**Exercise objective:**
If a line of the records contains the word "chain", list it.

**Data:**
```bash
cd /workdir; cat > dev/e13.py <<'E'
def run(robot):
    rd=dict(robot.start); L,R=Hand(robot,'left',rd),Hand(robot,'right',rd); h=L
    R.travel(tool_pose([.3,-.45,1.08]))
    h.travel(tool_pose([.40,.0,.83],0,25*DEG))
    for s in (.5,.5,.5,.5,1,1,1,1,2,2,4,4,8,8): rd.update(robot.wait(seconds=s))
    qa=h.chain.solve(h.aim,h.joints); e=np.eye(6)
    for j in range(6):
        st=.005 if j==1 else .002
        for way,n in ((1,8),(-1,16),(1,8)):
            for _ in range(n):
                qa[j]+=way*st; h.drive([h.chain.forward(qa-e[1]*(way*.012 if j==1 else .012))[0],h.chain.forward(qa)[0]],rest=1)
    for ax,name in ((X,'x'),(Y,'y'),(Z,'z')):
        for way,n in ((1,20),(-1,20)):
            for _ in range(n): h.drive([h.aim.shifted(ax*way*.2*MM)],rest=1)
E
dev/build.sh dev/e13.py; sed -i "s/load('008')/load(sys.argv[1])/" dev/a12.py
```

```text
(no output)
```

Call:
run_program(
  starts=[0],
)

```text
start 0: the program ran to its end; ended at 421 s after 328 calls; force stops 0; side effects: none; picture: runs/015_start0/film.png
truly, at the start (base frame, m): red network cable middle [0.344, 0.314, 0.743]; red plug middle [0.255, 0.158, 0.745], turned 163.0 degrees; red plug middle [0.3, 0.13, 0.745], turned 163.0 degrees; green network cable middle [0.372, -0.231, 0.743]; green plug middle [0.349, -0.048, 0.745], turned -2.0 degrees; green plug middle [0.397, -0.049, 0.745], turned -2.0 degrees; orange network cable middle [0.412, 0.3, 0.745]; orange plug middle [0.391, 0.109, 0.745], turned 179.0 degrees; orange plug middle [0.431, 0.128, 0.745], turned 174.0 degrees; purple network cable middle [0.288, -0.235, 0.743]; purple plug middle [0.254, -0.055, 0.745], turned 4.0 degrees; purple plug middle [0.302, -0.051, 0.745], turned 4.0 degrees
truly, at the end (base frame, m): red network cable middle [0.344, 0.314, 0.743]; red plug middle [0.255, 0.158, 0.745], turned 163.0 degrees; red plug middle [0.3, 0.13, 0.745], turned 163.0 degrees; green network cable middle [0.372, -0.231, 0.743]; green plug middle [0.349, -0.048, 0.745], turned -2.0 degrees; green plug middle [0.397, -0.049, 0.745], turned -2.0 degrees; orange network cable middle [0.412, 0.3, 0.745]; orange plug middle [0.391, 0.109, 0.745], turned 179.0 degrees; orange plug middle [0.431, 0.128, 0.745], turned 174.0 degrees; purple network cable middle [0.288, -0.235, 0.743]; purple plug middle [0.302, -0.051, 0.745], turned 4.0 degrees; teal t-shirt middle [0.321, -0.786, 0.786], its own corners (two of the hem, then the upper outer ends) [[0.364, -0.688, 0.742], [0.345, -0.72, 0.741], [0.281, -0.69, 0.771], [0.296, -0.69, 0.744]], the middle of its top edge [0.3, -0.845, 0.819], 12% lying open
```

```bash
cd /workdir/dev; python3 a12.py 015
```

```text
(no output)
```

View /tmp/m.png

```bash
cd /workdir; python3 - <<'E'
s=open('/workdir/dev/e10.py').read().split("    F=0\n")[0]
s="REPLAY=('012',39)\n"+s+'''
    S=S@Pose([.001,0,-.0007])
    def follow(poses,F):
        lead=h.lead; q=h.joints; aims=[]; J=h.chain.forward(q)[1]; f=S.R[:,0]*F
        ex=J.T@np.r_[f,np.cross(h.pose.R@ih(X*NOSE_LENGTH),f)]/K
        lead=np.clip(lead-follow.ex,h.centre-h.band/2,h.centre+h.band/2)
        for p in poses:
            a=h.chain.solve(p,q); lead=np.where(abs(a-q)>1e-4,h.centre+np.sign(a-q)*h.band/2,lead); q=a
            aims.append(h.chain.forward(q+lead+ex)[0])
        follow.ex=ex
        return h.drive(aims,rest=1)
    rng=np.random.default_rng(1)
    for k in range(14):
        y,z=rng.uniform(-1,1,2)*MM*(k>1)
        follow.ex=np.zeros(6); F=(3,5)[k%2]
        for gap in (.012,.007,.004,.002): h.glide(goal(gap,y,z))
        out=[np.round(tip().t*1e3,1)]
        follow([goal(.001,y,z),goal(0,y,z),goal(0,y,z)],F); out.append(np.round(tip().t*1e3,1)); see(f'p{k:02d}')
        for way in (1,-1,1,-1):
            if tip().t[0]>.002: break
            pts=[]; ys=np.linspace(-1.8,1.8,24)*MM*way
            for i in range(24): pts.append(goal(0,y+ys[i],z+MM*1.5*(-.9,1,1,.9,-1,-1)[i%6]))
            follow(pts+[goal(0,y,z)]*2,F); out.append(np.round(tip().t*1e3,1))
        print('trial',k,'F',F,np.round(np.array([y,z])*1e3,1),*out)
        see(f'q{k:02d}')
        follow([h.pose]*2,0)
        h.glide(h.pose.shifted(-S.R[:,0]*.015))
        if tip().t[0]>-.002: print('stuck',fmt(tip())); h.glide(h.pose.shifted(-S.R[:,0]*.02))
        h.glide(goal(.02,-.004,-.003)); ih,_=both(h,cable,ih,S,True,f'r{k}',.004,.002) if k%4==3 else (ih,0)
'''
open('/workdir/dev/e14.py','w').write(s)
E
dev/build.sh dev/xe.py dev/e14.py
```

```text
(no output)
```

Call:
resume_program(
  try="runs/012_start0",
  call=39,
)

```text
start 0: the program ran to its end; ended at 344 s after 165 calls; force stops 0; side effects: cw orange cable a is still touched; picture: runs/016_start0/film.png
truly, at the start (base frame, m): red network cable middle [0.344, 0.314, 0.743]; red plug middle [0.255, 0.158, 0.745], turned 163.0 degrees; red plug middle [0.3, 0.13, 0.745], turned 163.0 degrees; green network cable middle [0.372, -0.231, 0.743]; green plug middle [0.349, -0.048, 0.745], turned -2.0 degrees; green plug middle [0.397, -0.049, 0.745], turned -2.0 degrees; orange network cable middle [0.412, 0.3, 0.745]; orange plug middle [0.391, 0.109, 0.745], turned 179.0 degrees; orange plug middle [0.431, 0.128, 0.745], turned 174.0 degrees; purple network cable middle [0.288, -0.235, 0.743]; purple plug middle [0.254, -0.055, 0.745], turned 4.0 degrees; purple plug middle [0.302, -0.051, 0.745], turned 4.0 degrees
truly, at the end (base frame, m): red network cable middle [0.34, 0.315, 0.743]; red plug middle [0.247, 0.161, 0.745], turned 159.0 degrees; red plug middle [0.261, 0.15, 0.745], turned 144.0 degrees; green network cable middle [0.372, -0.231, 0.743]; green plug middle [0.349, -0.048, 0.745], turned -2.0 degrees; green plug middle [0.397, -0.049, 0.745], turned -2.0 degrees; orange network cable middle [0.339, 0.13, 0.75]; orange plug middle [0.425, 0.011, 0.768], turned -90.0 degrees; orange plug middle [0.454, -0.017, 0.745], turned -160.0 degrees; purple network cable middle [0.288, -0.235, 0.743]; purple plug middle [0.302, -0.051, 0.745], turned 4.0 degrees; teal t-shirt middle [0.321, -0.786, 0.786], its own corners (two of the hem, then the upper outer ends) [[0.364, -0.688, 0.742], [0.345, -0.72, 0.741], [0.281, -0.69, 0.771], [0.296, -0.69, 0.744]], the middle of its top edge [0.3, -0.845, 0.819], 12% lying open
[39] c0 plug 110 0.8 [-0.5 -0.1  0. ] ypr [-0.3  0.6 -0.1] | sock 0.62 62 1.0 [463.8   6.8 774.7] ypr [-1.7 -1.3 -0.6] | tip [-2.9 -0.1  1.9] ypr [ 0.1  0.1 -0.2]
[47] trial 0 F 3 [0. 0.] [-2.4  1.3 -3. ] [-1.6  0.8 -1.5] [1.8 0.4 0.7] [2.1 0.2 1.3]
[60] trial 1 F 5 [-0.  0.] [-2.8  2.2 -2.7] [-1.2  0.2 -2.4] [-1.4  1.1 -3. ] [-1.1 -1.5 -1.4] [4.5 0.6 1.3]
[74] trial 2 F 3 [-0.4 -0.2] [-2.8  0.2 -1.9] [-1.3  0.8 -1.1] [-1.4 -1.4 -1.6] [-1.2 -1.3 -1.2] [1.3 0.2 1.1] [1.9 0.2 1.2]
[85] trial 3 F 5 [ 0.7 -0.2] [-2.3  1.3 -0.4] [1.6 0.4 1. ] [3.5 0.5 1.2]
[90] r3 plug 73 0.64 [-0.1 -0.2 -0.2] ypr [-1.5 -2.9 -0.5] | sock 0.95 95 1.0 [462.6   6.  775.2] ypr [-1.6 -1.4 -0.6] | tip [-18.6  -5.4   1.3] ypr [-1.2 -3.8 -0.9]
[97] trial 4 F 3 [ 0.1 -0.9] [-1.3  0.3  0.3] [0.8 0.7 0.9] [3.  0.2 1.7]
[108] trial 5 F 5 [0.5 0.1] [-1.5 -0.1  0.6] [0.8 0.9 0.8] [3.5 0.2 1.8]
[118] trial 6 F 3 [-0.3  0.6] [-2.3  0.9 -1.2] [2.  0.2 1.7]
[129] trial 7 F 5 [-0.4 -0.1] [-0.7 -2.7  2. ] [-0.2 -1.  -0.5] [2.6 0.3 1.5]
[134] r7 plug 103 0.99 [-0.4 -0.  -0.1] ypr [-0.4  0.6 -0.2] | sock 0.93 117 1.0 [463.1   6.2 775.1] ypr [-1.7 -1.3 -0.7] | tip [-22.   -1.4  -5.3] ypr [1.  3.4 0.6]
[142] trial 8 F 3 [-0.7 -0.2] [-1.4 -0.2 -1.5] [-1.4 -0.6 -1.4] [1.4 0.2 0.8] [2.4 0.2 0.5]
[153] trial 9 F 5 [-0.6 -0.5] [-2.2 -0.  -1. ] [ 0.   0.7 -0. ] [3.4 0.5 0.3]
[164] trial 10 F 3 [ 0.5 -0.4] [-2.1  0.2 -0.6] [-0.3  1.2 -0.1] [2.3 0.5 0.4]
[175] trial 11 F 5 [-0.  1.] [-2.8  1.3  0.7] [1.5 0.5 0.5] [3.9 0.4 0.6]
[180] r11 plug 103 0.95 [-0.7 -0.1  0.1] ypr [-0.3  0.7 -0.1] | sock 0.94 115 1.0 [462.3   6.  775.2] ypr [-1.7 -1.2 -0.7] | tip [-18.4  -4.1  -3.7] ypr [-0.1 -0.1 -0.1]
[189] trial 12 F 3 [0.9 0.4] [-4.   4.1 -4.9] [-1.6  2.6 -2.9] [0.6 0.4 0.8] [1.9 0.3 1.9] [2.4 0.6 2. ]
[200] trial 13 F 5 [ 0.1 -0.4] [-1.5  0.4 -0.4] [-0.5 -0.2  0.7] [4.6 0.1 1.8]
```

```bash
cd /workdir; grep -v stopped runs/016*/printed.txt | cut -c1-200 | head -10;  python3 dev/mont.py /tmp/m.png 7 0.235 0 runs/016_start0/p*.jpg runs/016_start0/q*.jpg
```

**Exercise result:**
    qa=h.chain.solve(h.aim,h.joints); e=np.eye(6)
                qa[j]+=way*st; h.drive([h.chain.forward(qa-e[1]*(way*.012 if j==1 else .012))[0],h.chain.forward(qa)[0]],rest=1)
        lead=h.lead; q=h.joints; aims=[]; J=h.chain.forward(q)[1]; f=S.R[:,0]*F
            a=h.chain.solve(p,q); lead=np.where(abs(a-q)>1e-4,h.centre+np.sign(a-q)*h.band/2,lead); q=a
            aims.append(h.chain.forward(q+lead+ex)[0])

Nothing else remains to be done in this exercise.